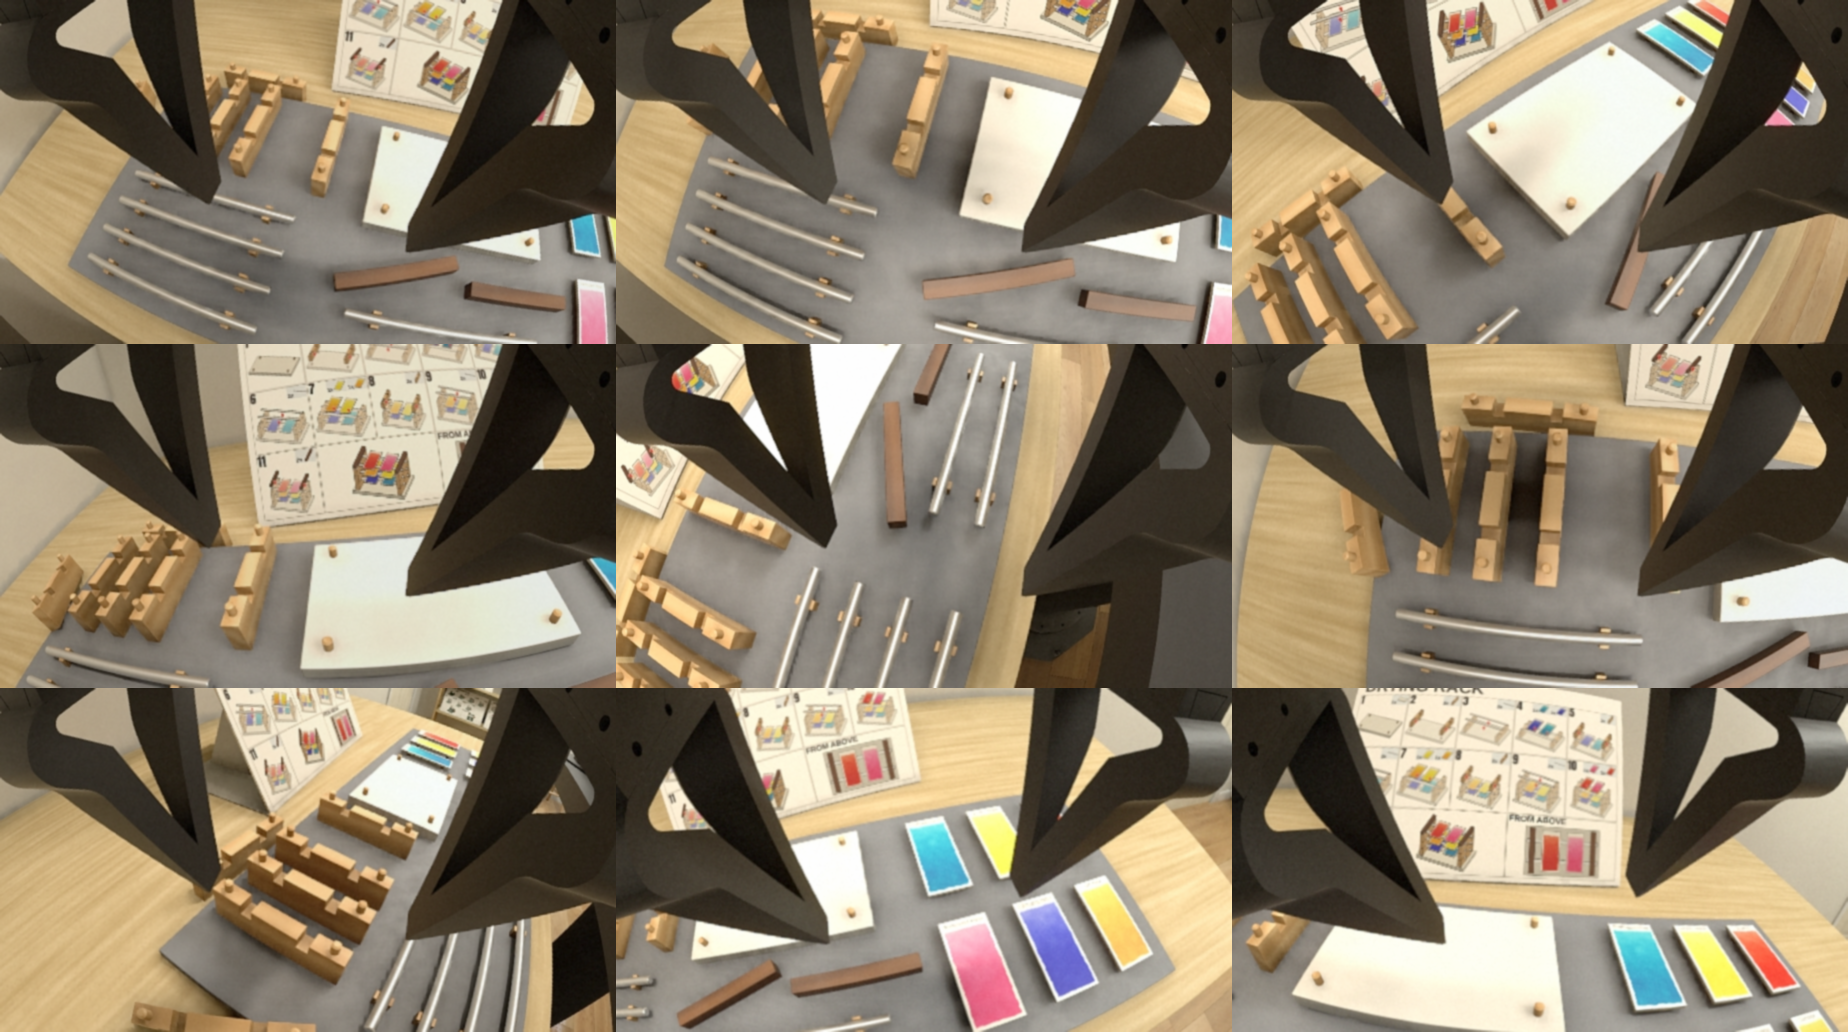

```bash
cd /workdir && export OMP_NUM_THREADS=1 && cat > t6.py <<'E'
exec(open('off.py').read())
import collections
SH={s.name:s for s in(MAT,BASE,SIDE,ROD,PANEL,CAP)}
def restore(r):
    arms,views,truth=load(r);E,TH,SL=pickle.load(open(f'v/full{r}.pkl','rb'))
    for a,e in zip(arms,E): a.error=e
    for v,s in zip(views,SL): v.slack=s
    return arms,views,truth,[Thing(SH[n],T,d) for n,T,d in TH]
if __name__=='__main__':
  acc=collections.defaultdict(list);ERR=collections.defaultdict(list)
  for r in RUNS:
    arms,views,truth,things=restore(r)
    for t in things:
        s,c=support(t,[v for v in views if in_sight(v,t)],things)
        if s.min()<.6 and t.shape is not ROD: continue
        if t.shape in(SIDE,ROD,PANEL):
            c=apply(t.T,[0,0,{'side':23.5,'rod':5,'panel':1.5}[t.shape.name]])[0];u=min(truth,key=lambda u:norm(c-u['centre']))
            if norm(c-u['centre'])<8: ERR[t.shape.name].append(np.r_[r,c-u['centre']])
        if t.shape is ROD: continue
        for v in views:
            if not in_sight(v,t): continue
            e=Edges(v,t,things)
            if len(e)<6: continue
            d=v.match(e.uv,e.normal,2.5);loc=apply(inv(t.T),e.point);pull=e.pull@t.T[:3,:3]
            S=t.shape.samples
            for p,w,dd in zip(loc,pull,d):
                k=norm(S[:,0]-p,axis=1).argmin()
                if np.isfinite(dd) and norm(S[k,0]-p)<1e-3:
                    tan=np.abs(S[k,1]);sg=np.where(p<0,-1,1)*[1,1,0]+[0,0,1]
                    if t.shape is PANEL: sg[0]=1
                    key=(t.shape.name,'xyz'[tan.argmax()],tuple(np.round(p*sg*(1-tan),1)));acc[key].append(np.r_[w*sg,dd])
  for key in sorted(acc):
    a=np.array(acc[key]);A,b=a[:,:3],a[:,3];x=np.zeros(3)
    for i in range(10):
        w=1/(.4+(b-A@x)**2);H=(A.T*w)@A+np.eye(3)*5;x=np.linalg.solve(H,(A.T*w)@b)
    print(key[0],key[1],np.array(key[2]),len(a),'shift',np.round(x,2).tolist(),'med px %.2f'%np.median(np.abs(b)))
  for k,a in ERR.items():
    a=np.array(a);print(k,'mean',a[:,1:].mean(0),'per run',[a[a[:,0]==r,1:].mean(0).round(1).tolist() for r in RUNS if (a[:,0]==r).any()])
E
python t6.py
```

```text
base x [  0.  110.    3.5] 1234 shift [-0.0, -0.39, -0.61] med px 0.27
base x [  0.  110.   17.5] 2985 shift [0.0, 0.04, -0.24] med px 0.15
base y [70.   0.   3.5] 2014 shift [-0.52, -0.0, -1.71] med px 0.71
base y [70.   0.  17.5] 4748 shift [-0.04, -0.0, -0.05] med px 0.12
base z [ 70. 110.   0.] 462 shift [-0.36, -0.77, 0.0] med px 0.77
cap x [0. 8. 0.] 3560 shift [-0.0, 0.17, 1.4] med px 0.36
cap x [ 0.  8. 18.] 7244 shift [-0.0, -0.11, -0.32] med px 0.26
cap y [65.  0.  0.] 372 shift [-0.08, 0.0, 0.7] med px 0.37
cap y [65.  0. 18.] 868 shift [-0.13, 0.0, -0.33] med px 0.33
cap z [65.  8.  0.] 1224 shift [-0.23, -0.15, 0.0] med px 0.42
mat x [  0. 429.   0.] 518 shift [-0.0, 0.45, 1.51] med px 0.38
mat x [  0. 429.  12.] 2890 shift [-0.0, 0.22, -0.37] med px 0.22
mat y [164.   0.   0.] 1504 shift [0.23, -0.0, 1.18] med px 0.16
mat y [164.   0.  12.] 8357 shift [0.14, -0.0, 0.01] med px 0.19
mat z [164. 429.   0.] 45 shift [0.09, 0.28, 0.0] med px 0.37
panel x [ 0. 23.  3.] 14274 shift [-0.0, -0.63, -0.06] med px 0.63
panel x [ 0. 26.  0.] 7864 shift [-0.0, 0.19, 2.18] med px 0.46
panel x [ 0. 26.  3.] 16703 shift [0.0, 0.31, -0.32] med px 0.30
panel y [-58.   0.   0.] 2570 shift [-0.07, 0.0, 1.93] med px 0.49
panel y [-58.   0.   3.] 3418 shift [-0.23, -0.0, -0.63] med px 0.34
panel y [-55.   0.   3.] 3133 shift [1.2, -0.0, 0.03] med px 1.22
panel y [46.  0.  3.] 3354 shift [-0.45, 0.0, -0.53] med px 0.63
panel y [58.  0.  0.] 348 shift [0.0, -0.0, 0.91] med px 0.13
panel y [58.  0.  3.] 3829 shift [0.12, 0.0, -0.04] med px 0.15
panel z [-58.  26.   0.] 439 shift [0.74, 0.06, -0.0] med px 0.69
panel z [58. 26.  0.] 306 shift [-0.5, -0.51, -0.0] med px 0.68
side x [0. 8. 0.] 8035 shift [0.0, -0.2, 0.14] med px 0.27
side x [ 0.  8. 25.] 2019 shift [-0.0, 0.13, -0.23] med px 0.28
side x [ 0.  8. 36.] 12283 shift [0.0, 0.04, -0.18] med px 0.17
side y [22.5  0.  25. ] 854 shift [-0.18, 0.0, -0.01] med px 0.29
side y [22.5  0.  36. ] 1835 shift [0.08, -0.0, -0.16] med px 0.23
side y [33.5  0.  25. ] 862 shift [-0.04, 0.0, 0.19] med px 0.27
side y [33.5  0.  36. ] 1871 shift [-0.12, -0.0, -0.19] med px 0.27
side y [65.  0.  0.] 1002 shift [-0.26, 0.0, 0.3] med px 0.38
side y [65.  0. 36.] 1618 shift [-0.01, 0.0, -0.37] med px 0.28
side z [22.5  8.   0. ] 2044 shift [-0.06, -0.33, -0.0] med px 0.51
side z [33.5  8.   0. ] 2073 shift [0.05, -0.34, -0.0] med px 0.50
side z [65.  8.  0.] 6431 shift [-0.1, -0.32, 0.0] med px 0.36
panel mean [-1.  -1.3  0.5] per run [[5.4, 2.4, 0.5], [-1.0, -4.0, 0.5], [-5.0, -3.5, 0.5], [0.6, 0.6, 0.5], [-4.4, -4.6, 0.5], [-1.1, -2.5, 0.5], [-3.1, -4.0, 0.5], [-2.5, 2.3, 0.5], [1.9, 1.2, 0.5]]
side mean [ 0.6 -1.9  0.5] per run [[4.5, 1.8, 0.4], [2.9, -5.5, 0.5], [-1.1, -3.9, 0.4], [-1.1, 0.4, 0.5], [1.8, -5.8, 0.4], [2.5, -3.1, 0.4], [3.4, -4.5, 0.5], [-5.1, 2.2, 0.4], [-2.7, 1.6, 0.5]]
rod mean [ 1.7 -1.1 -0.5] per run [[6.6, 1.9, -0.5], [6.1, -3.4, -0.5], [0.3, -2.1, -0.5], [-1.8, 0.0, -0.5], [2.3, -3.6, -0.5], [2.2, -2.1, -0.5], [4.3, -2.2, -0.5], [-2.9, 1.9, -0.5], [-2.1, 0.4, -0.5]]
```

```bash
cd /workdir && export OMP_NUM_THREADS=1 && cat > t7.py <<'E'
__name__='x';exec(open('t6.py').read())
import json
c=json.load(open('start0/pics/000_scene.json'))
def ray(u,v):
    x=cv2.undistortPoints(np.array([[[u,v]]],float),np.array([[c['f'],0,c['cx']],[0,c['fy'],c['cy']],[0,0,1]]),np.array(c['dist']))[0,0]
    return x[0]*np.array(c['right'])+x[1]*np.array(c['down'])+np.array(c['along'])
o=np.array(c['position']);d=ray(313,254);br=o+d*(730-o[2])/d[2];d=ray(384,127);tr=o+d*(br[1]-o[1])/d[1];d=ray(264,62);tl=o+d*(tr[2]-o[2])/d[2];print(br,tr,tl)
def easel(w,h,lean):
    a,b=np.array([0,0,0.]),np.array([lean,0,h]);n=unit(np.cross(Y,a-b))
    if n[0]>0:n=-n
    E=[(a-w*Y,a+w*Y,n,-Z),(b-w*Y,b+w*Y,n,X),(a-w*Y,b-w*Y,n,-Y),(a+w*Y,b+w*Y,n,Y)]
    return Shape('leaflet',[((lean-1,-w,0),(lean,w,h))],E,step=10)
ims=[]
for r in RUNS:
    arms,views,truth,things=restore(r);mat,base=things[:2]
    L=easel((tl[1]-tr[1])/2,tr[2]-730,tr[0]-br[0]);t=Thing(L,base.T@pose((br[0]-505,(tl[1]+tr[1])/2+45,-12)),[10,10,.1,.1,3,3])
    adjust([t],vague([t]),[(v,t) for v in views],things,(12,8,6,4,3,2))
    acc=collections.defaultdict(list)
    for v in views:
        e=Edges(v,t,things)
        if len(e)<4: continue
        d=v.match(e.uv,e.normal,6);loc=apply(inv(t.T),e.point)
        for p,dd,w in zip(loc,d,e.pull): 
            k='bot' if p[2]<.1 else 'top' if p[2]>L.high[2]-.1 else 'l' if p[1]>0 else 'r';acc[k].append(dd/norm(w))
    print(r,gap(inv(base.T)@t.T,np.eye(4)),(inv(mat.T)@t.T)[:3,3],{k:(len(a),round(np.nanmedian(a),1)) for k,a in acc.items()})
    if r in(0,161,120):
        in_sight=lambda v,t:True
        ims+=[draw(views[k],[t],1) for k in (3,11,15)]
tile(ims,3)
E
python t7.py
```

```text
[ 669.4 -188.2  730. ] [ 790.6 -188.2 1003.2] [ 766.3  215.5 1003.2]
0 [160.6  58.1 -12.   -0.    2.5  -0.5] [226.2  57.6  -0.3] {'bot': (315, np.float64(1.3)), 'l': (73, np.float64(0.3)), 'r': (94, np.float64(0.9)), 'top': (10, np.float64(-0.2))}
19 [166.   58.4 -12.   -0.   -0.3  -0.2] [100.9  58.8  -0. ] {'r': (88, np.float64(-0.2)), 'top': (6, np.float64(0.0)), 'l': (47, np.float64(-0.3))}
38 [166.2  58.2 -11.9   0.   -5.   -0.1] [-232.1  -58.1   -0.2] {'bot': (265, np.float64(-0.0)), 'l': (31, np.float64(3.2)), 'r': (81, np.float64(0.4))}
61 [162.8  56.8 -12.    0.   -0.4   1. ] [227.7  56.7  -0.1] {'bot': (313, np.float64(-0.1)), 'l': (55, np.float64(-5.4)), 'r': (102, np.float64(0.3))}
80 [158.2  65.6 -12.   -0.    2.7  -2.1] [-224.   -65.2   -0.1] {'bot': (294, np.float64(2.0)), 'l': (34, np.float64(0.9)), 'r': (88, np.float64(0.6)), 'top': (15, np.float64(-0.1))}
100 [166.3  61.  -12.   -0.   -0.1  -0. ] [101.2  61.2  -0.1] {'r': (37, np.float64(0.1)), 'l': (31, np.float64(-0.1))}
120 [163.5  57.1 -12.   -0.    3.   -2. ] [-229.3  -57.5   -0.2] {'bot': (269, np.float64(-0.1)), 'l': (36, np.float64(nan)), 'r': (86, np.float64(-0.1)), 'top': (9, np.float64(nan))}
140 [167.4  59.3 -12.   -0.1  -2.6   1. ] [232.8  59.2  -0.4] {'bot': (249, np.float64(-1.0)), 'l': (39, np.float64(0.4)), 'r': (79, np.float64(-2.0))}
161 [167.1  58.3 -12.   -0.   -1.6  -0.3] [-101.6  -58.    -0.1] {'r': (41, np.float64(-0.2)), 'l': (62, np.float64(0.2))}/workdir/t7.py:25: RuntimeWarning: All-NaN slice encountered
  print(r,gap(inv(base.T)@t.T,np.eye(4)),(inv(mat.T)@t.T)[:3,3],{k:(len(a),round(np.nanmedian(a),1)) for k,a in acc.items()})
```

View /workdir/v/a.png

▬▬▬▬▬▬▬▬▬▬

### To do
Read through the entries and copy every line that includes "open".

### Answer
exec(open('off.py').read())
    arms,views,truth=load(r);E,TH,SL=pickle.load(open(f'v/full{r}.pkl','rb'))
__name__='x';exec(open('t6.py').read())
c=json.load(open('start0/pics/000_scene.json'))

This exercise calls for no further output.